Карета поехала по отполированной булыжной мостовой. Переехали мост через Малую Неву, проехали по Васильевскому острову, пересекли Неву через Дворцовый мост. Дышат теплым воздухом ночные гуляки – парочки сомнительного вида. Федору вспомнились его «Белые ночи», романтические свидания Настеньки и Мечтателя на берегу уснувшего канала. Бессонная чайка прорезала воздух. Справа на горизонте еще виден последний розовый мазок заката, а слева уже заалело рассветное небо. Зимний дворец с его четким, тяжелым ритмом ризалитов, подъездов и гигантских статуй вырастал на глазах. Карета въехала во внутренний двор.
– Будьте любезны следовать за мной, – обратился к заключенному офицер.
Он провел его по внутренним помещениям и лестницам дворца и подвел к какой-то двери. Осторожно постучав, он открыл ее, не дожидаясь ответа. Федор вошел. Дверь закрылась за ним.
Он очутился в комнате скромных размеров со сводчатым потолком и окнами, завешенными плотными шторами. Вся обстановка состояла из обычного письменного стола, обычных стульев, прямого, строгого дивана, двух маленьких столиков – круглого и квадратного, походной кровати, застеленной плащом, устроенного на европейский манер камина, нескольких семейных портретов, нескольких картин на военные темы, географических карт. В углу висела икона «Всех скорбящих радость», точно такая же, как у самого Федора, но только в золотом окладе с рубиновыми вставками, под ней на витых золотых цепях теплилась большая красная лампада.
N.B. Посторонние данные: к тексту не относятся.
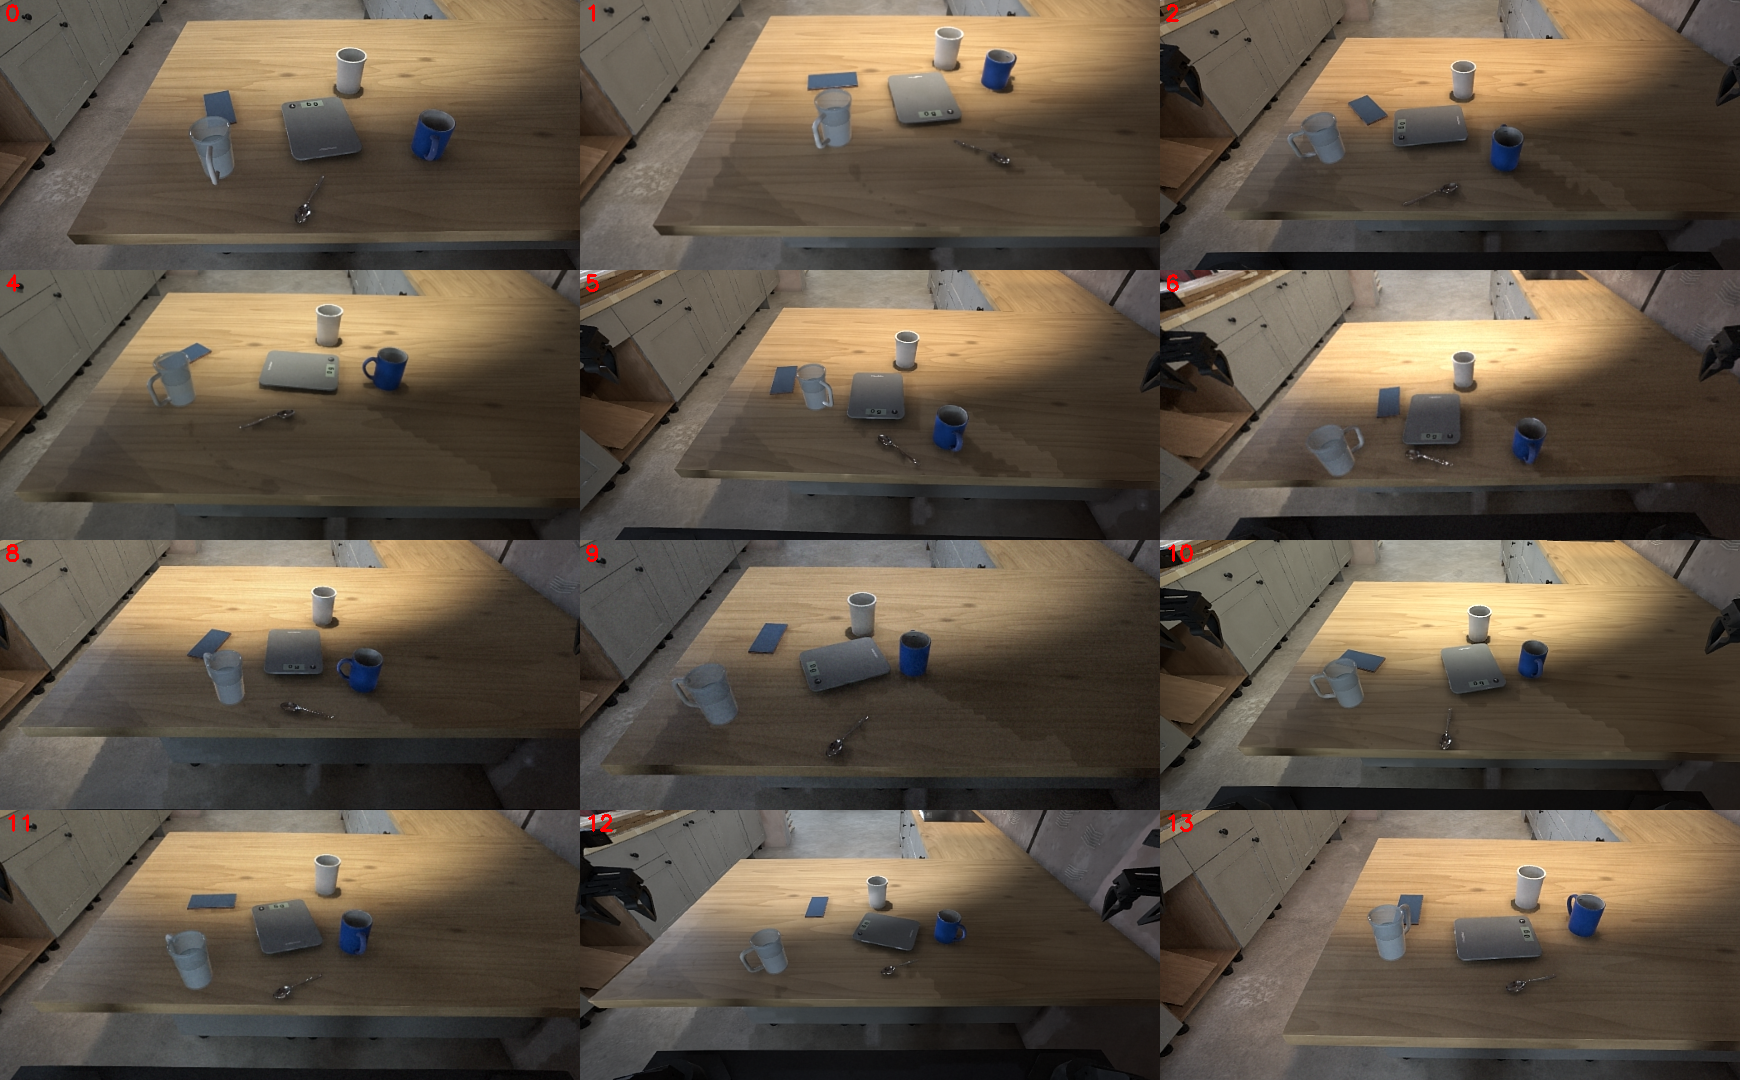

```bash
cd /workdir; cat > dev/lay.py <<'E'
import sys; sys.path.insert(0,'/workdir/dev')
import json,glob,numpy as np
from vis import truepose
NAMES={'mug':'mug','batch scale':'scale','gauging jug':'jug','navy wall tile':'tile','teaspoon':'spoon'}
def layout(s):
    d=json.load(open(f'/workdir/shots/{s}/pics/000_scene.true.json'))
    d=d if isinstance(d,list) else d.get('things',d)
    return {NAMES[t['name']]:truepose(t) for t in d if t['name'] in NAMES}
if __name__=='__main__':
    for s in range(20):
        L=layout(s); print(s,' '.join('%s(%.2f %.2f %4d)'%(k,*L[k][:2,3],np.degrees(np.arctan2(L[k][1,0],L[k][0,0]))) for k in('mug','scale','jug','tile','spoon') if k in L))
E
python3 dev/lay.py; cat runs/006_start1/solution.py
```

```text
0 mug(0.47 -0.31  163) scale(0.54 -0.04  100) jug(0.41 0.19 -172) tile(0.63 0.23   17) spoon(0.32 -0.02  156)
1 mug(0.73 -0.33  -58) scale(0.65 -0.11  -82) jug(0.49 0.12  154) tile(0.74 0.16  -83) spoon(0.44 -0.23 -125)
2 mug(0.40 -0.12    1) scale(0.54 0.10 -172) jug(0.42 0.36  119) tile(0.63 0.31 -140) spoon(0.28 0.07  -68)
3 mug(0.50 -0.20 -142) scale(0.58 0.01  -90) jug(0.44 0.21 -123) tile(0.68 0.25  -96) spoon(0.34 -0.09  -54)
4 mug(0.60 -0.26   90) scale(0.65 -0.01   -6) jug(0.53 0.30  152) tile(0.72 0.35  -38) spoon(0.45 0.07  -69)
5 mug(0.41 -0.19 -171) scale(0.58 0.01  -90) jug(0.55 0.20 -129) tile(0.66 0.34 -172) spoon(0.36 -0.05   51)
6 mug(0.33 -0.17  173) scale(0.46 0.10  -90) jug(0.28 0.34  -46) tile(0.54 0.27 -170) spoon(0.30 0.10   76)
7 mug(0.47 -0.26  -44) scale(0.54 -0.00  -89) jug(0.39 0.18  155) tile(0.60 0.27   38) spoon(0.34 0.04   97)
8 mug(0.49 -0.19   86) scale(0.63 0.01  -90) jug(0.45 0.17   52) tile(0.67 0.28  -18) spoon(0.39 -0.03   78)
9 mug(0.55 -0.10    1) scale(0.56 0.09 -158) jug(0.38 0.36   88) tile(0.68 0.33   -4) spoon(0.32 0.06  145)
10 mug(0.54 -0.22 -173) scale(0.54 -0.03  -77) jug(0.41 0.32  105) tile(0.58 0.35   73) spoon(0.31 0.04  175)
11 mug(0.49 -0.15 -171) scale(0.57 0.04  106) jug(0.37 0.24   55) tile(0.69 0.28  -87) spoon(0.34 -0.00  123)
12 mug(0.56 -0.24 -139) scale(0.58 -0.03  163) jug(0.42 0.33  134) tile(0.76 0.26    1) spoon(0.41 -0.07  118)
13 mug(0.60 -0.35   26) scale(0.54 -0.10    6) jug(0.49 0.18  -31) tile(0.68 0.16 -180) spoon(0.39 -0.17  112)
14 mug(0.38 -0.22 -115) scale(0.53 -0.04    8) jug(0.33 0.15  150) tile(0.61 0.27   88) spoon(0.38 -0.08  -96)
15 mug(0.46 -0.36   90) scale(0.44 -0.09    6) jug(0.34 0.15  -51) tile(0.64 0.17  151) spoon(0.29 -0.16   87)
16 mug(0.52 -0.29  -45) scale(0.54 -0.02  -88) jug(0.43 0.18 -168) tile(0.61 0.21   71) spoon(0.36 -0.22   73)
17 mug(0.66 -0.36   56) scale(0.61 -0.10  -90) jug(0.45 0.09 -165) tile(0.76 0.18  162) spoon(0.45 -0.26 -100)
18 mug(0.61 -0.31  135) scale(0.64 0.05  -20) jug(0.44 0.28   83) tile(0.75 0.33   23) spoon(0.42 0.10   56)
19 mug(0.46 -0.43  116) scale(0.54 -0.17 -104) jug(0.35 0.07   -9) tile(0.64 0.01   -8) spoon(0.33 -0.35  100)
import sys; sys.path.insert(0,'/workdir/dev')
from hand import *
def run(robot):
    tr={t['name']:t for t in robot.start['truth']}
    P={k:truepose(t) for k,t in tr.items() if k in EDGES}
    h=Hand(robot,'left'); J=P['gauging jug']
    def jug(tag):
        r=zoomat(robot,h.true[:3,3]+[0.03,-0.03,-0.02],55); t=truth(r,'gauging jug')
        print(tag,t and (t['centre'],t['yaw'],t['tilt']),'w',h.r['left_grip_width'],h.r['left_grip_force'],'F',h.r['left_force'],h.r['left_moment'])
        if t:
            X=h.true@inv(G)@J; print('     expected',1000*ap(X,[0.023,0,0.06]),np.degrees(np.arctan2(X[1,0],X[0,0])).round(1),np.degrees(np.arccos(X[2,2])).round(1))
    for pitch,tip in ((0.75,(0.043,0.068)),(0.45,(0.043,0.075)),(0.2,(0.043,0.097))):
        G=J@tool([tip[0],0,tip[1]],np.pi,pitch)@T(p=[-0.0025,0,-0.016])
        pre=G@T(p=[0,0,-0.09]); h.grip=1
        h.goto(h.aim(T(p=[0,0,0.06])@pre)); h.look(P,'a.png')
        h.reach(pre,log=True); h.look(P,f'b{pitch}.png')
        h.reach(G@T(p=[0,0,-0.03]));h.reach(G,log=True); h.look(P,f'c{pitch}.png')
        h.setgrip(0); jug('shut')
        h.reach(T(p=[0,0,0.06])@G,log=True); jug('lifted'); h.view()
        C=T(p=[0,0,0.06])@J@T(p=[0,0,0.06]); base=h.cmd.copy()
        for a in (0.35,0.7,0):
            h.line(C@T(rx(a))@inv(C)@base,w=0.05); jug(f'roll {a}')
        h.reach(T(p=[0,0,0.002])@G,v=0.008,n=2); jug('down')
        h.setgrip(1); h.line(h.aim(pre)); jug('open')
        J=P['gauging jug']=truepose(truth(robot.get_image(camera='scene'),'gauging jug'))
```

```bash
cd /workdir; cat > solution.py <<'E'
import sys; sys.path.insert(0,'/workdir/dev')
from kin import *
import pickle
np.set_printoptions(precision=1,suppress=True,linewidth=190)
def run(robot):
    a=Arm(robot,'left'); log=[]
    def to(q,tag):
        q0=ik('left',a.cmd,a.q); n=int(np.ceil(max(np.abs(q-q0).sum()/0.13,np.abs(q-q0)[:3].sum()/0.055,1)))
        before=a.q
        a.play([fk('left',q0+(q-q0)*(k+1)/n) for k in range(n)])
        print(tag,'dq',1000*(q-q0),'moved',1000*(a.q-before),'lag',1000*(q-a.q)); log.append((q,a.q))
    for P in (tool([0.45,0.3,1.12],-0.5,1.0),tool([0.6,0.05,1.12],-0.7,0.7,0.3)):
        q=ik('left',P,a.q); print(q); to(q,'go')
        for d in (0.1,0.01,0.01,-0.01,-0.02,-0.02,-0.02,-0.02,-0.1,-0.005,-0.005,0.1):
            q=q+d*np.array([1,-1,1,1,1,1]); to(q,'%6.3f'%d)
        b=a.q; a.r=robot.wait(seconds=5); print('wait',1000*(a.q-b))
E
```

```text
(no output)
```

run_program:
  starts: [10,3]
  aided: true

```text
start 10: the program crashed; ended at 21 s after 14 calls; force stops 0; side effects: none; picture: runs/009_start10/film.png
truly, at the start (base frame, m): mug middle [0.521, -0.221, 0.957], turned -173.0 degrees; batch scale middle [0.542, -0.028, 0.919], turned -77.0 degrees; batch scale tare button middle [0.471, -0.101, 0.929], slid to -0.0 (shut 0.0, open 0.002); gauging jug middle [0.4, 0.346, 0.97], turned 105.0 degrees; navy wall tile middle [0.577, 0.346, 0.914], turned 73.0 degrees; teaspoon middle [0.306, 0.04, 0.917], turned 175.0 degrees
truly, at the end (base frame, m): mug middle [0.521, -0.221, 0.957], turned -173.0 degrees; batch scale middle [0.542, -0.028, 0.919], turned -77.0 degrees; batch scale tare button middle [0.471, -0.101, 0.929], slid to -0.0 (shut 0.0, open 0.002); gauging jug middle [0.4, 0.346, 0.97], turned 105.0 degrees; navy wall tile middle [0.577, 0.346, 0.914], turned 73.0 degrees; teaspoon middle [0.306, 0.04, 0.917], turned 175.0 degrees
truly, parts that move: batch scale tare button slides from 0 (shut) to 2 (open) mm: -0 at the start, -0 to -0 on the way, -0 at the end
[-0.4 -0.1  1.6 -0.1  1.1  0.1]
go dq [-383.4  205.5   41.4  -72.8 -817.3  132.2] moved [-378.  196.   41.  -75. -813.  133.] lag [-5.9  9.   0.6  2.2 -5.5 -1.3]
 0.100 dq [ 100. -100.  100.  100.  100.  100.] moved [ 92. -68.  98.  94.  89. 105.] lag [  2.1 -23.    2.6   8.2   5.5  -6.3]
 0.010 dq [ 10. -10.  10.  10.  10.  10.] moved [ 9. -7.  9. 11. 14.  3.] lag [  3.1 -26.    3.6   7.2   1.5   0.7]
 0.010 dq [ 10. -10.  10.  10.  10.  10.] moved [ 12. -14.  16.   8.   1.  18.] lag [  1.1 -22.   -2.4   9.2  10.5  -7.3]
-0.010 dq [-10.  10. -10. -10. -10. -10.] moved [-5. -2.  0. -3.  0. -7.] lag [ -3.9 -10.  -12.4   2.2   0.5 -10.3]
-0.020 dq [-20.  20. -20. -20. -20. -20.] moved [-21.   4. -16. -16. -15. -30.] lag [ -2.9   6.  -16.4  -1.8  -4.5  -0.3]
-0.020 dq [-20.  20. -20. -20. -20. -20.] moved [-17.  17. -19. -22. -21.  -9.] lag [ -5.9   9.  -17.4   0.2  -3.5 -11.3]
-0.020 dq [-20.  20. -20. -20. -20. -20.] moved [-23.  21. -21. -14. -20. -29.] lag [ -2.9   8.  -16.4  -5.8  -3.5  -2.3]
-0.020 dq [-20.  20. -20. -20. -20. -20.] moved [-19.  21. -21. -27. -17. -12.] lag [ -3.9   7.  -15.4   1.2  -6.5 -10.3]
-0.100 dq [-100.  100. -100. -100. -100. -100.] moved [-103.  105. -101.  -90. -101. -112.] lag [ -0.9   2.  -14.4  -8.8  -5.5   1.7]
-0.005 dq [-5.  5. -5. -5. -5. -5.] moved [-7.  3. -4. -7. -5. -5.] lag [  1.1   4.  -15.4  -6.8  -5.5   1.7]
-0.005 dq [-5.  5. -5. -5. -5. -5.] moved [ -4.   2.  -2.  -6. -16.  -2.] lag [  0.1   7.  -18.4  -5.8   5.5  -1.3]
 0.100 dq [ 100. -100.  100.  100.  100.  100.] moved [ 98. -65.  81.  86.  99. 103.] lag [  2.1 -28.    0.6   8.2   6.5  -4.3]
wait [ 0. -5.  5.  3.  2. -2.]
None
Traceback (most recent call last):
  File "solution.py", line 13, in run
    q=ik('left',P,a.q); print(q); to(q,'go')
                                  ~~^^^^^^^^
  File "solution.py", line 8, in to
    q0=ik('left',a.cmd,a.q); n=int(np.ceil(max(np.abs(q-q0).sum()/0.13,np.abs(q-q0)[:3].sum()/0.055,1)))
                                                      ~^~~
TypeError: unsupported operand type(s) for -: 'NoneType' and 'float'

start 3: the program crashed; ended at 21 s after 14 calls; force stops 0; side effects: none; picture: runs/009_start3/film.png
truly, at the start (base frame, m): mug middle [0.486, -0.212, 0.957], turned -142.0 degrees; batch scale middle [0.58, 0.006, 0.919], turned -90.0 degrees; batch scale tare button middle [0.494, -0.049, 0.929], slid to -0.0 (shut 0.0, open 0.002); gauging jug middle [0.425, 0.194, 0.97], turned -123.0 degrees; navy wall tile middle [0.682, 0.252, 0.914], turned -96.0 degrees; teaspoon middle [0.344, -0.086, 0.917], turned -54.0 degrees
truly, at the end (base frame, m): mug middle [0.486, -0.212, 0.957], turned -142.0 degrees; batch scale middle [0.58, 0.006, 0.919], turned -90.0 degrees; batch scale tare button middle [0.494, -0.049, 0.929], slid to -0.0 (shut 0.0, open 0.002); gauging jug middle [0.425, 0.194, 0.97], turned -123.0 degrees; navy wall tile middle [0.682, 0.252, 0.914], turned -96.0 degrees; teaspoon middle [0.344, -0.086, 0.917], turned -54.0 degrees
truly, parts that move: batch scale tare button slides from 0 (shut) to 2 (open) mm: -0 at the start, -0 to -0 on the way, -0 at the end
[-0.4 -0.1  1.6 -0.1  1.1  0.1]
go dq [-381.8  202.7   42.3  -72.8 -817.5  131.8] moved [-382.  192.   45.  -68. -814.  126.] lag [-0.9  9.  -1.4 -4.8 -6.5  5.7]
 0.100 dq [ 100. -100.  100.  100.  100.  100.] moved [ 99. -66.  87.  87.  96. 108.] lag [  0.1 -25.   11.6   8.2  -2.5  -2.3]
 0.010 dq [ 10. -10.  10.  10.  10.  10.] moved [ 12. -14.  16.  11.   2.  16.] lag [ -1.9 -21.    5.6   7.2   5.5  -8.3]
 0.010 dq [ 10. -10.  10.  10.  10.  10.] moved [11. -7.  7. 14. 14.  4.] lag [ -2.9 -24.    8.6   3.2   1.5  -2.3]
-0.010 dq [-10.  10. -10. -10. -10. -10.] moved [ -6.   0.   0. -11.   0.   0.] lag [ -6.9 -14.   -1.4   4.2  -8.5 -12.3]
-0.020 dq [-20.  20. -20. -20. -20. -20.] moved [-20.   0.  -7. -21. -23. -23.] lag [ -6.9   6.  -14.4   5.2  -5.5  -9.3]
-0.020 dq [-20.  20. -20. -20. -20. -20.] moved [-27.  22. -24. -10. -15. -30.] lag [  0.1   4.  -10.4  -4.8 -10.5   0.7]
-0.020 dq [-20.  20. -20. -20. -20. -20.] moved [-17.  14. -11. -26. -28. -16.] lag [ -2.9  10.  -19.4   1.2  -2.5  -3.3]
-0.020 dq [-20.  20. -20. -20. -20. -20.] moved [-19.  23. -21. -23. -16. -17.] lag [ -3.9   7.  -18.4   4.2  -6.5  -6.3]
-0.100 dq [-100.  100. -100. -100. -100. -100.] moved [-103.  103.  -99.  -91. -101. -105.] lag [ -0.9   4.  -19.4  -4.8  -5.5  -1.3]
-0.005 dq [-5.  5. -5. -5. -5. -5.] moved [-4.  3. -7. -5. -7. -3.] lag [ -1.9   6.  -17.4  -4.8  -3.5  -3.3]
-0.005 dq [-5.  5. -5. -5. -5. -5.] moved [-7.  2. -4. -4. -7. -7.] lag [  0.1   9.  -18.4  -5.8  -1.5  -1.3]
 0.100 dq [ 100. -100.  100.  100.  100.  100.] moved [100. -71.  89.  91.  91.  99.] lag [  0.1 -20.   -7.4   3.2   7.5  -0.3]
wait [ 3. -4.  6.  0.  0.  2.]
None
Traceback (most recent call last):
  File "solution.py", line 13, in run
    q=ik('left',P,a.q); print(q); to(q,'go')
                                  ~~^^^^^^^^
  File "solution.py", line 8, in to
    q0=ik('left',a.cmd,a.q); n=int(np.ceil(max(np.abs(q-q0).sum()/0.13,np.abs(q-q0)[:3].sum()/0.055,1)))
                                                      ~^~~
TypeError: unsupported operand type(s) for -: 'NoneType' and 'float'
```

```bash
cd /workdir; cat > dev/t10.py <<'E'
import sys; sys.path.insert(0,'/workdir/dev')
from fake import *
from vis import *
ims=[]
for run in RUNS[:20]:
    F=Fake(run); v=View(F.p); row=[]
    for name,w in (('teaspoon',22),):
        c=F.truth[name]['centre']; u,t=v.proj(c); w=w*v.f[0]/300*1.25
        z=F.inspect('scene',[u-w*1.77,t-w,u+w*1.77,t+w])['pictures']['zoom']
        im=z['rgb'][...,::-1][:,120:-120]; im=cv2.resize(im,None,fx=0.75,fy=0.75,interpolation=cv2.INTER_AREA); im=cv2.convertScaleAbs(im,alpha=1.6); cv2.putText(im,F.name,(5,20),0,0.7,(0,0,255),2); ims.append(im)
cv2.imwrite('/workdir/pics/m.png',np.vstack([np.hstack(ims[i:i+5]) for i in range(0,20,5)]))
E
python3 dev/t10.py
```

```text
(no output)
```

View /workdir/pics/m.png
Федор сделал шаг назад. Какое совпадение, вернее, какое неправдоподобное сходство! «Это знак!» – пронеслось у него в голове, и без того кружившейся с непривычки от избытка свежего воздуха. Сложив вместе средний, указательный и большой пальцы, символизирующие Святую Троицу, и прижав к ладони два остальных – знак двойственной природы Христа, он медленно, благоговейным жестом поднес руку сначала ко лбу, затем к сердцу, потом к правому и левому плечу – осенил себя крестным знамением, даже не взглянув на того, кто был перед ним. Он давно уже догадался.